柳菀贞苦笑道:“谁说不是。家父为了脸面,死活都要撑下去。不过这几天我也在想,如果一直亏本,还不如转行经营其他买卖。但这铺子又不能移动,到这条街的人都是冲着绸缎布匹而来,换做其他买卖,只怕情况会更糟糕。”
“说一千道一万,没有客人,生意无论如何也起不来。”魏长乐道:“所以要想生意好转,第一步是让客人走进咱们布庄。进了布庄他们才有可能买,只要咱们的质量不差,客人觉得可以,那生意也就来了。”
“最难的就是这样。”柳菀贞道:“瑞祥布庄在这条街已经有了名气,反倒是我们这种布庄,知道的人没有几个。吸引客人走进铺子,咱们总不能在门口敲锣打鼓吧?”

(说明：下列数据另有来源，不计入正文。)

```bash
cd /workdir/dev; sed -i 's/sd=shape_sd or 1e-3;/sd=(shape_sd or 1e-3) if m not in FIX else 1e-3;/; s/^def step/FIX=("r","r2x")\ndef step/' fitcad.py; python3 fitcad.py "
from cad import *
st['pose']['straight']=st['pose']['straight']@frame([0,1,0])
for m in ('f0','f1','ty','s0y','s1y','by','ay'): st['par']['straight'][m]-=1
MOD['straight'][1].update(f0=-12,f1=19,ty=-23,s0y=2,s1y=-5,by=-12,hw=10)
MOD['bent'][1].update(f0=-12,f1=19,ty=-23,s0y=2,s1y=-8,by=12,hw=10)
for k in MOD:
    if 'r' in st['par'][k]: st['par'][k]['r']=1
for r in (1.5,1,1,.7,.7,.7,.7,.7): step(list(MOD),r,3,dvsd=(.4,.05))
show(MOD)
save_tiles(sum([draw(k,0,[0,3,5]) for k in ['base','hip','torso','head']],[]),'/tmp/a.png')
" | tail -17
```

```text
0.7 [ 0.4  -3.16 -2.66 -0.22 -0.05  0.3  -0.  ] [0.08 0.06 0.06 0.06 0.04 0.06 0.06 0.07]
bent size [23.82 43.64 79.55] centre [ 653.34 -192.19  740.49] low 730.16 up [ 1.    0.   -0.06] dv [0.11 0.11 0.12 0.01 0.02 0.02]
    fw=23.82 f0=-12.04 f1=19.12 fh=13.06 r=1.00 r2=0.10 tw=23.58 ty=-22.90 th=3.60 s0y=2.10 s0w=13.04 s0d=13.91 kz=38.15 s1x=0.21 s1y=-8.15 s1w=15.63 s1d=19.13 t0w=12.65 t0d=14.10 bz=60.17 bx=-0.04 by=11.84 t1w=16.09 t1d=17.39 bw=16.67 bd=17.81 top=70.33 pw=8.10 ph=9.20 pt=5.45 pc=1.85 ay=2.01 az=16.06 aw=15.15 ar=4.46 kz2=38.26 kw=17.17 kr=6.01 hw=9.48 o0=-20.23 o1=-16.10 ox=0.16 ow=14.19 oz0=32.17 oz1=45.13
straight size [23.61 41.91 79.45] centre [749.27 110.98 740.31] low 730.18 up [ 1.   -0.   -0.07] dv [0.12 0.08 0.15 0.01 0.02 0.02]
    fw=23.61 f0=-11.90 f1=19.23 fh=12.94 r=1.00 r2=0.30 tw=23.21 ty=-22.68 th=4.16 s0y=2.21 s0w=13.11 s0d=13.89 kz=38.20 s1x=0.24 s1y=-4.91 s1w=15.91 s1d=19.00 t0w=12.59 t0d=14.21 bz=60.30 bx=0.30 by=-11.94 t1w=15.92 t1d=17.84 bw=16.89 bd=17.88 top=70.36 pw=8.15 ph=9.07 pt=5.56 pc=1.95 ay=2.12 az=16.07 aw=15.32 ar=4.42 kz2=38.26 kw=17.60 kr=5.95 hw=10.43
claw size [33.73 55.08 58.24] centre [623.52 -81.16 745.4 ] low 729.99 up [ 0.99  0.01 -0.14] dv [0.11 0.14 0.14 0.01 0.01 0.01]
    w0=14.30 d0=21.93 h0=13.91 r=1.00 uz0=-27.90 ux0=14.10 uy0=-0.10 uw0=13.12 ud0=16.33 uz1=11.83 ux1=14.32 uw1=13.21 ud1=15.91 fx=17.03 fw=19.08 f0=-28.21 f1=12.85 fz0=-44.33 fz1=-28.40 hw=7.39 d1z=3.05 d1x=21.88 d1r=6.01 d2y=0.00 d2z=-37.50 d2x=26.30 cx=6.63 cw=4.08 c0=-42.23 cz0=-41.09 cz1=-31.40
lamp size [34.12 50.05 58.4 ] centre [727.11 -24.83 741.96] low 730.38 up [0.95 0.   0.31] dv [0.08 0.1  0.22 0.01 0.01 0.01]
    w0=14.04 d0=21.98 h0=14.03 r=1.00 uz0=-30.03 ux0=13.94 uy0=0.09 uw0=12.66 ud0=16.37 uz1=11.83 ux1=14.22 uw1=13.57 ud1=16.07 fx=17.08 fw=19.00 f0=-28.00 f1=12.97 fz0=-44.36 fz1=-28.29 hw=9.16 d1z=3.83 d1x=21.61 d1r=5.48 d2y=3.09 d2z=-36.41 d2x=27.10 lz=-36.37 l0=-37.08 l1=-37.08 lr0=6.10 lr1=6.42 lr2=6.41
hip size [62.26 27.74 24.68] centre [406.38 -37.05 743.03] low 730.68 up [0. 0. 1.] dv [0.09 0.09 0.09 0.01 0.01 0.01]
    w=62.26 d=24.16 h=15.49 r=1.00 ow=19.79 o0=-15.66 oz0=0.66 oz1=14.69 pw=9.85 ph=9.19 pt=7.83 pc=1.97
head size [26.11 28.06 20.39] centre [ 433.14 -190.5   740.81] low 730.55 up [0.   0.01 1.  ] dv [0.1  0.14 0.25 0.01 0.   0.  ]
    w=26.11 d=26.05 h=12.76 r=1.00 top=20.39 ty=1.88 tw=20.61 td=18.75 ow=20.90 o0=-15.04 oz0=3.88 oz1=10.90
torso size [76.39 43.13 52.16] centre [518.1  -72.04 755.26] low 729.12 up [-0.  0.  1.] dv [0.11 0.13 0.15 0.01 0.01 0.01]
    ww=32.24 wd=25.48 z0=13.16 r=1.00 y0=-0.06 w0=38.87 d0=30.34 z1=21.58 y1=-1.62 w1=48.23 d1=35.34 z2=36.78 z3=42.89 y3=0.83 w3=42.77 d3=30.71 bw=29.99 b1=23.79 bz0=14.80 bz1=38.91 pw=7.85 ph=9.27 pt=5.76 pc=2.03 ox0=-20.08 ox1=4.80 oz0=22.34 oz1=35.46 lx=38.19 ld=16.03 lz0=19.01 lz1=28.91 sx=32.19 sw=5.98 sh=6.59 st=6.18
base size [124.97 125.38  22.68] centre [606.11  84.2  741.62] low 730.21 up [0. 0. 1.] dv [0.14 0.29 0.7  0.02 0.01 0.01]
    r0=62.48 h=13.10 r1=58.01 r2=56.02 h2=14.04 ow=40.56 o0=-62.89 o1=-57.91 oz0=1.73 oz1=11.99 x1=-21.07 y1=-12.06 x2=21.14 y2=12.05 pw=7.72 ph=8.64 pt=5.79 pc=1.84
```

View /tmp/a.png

魏长乐哈哈笑道:“你说对了,这敲锣打鼓也必不可少,但只是辅助手段。”
“你.....什么意思?”柳菀贞疑惑道。
魏长乐正色道:“要想将瑞祥布庄搞垮,咱们当然不能杀人放火.....!”话一出口,想到自己刚刚放过一把火,呵呵一笑,继续道:“咱们不能杀人,只要他们不死,周家就一定会继续留在靖安街。既然都是生意人,咱们就要在生意上彻底将周家击垮。”
柳菀贞一双迷人的眼眸盯着魏长乐。
柳家布庄能够在靖安街维持下去就不容易,竟然还想着击垮瑞祥布庄,实在是匪夷所思。
如果是别人说这话,柳菀贞只会觉得是痴人说梦话。
但这话出自魏长乐之口,美少妇却并不觉得是胡言乱语。
“长乐,你......!”
“姐,你去给我拿纸笔来!”魏长乐道:“如果你信得过我,咱们从现在开始,就准备振兴柳家布庄,让你踏上大梁第一女富商的道路!”
柳菀贞莞尔一笑,心中却好奇这年轻人又要玩什么花样。